Auch in Thüringen gibt es aktuell so ein Projekt, das vom Land für insgesamt acht Monate mit 430.000 Euro gefördert wird:

Fortsetzung des Projekts: Entscheidung steht noch aus

Für eine Fortsetzung der Untersuchungen im kommenden Jahr müssten jedoch noch die Voraussetzungen geschaffen werden. Dazu gehören laut LAU eine personelle Aufstockung sowie die Anschaffung eines neueren Untersuchungsgerätes und der "benötigten Verbrauchsmaterialien". Das Umweltministerium unterstütze eine Fortsetzung, sagte ein Ministeriumssprecher. Die Ergebnisse könnten unter anderem künftig durch Behörden genutzt werden, um Auftreten, Intensität und genetische Variationen von Corona-Varianten zu erkennen.

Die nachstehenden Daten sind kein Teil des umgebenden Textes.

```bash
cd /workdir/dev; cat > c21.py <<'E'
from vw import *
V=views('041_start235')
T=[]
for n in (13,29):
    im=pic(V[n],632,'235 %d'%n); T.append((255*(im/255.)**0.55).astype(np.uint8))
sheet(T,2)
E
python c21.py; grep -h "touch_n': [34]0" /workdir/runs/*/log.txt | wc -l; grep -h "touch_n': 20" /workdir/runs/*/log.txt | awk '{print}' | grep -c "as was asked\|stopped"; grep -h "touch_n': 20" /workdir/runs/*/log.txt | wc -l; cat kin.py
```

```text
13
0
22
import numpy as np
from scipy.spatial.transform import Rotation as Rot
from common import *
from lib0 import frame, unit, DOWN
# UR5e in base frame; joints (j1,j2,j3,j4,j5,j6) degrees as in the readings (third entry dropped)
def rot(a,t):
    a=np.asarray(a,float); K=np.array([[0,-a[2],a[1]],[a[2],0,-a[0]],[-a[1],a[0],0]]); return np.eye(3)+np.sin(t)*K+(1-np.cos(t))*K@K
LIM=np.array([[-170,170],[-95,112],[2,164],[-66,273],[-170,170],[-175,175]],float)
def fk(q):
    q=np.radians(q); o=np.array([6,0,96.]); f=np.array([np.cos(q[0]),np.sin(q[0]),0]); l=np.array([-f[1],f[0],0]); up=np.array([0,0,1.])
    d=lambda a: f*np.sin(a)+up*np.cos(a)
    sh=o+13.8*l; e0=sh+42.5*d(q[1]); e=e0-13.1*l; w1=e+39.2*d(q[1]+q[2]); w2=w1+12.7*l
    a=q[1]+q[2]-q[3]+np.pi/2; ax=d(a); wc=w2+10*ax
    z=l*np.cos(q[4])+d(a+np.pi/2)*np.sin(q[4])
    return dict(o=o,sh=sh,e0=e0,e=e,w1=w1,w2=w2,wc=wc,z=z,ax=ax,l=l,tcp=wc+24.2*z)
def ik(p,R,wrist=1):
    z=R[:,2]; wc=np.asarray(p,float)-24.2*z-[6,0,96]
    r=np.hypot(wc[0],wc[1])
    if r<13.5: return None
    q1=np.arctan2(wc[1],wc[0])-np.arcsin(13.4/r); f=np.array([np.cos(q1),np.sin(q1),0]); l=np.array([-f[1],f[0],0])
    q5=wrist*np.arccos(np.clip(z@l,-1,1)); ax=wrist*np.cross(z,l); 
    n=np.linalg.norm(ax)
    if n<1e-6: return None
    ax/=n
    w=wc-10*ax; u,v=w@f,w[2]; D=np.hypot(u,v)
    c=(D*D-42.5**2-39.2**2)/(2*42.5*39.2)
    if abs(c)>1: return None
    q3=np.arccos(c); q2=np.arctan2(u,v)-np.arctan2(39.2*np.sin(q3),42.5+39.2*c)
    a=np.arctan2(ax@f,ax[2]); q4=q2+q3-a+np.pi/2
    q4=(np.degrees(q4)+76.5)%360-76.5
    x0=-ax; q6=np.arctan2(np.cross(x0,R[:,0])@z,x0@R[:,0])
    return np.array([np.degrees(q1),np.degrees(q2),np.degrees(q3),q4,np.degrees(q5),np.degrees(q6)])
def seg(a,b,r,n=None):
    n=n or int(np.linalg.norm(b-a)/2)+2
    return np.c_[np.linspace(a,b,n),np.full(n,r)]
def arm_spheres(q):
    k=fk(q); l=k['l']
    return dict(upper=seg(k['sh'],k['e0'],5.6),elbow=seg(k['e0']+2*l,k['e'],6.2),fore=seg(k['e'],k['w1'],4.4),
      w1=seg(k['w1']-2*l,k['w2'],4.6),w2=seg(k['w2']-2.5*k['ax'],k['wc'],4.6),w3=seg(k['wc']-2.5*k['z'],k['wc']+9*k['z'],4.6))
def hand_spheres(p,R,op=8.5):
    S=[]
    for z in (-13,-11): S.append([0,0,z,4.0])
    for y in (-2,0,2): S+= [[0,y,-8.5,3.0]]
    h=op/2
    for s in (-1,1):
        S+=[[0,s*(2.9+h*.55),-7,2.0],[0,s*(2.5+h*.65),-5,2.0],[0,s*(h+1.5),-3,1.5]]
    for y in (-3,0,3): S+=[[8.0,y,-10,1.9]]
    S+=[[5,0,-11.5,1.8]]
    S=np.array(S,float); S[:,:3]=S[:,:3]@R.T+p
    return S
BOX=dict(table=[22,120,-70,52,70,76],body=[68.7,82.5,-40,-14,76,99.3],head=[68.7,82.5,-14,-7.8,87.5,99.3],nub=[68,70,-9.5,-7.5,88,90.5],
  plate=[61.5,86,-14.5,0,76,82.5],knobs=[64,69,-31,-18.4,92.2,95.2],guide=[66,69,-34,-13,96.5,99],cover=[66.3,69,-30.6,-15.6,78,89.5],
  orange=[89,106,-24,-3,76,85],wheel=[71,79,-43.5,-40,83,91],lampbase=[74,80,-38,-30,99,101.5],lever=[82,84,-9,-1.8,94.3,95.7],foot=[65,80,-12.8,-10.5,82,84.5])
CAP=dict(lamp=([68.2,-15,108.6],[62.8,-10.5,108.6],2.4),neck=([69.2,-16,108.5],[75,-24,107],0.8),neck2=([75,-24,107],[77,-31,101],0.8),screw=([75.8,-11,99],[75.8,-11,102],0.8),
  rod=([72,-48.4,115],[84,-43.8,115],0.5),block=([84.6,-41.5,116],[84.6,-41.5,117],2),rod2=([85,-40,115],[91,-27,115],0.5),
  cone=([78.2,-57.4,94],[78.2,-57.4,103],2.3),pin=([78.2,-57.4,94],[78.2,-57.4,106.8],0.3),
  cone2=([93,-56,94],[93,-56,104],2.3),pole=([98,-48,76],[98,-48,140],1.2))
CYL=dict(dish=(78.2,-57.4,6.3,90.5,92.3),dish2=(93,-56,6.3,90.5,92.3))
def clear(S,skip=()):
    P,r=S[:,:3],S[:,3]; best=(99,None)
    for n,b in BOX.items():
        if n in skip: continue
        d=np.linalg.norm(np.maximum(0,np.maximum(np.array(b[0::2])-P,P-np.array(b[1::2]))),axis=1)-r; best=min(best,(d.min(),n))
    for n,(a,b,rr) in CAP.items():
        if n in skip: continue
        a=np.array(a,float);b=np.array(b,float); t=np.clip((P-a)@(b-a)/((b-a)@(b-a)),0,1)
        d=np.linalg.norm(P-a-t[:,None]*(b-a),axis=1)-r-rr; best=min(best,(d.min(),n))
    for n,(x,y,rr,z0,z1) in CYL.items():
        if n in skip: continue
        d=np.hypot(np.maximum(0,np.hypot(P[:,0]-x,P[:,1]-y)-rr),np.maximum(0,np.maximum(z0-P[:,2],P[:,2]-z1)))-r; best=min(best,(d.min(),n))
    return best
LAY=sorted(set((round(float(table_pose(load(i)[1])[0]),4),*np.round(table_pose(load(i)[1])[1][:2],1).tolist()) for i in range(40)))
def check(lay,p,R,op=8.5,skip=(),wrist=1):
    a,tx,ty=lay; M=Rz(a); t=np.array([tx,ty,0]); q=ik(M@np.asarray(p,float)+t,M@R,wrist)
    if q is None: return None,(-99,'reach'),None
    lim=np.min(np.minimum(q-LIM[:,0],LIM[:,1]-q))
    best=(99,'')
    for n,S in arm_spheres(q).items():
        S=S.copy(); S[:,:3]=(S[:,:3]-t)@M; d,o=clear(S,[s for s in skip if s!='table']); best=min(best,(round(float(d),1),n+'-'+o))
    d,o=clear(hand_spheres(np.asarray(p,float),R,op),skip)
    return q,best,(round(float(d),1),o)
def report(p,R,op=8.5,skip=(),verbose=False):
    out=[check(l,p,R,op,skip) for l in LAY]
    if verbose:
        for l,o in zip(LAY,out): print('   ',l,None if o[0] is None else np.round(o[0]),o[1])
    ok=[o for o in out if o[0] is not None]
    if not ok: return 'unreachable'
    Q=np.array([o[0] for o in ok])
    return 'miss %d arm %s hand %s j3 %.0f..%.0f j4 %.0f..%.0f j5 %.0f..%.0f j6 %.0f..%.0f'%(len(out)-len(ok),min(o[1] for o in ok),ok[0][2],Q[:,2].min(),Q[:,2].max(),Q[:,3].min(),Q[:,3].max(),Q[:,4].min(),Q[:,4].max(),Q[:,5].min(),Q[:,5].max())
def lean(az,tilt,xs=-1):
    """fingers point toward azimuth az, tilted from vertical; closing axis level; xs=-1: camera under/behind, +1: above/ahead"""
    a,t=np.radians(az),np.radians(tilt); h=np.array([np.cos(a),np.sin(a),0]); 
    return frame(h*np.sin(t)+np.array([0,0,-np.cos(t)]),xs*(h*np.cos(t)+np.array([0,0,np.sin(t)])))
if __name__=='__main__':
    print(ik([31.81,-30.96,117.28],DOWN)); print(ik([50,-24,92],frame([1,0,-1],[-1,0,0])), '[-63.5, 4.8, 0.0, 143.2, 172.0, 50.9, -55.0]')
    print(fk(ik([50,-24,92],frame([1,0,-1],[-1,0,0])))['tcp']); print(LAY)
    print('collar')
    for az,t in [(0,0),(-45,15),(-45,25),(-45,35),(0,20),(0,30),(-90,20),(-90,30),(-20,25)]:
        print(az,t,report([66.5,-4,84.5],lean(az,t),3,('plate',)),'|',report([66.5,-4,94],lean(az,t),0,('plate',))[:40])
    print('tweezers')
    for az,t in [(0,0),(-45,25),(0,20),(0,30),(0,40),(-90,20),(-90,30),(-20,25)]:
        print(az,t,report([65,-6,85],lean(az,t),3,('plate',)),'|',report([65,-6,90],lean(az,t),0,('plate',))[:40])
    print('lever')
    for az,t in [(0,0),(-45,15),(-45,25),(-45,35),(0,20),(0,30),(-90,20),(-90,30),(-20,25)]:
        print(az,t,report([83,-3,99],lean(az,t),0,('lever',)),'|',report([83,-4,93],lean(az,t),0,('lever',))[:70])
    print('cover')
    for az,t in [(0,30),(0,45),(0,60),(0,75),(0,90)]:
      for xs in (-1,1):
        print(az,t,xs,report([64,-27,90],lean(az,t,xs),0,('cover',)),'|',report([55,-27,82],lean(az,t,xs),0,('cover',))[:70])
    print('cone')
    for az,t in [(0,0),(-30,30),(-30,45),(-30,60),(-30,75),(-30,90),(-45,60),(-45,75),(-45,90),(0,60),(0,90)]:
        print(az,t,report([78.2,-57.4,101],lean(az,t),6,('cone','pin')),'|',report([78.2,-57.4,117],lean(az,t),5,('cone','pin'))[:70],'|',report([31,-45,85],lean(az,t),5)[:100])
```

Die endgültige Entscheidung setze allerdings noch Haushaltsentscheidungen des Landtags voraus. "Einerseits geht es darum, die Ergebnisse künftig in die praktische Pandemiebekämpfung einfließen zu lassen. Andererseits könnte Abwasser-Screening über die Corona-Pandemie hinaus ein Mittel sein, um die Ausbreitung von Krankheiten frühzeitig zu erkennen", bekräftigte Wissenschaftsminister Armin Willingmann (SPD). Die Untersuchungen des Abwassers als Früh- und Entwarnungssystem sollten nach Ansicht der untersuchenden Wissenschaftler ergänzend zur Teststrategie eingesetzt werden.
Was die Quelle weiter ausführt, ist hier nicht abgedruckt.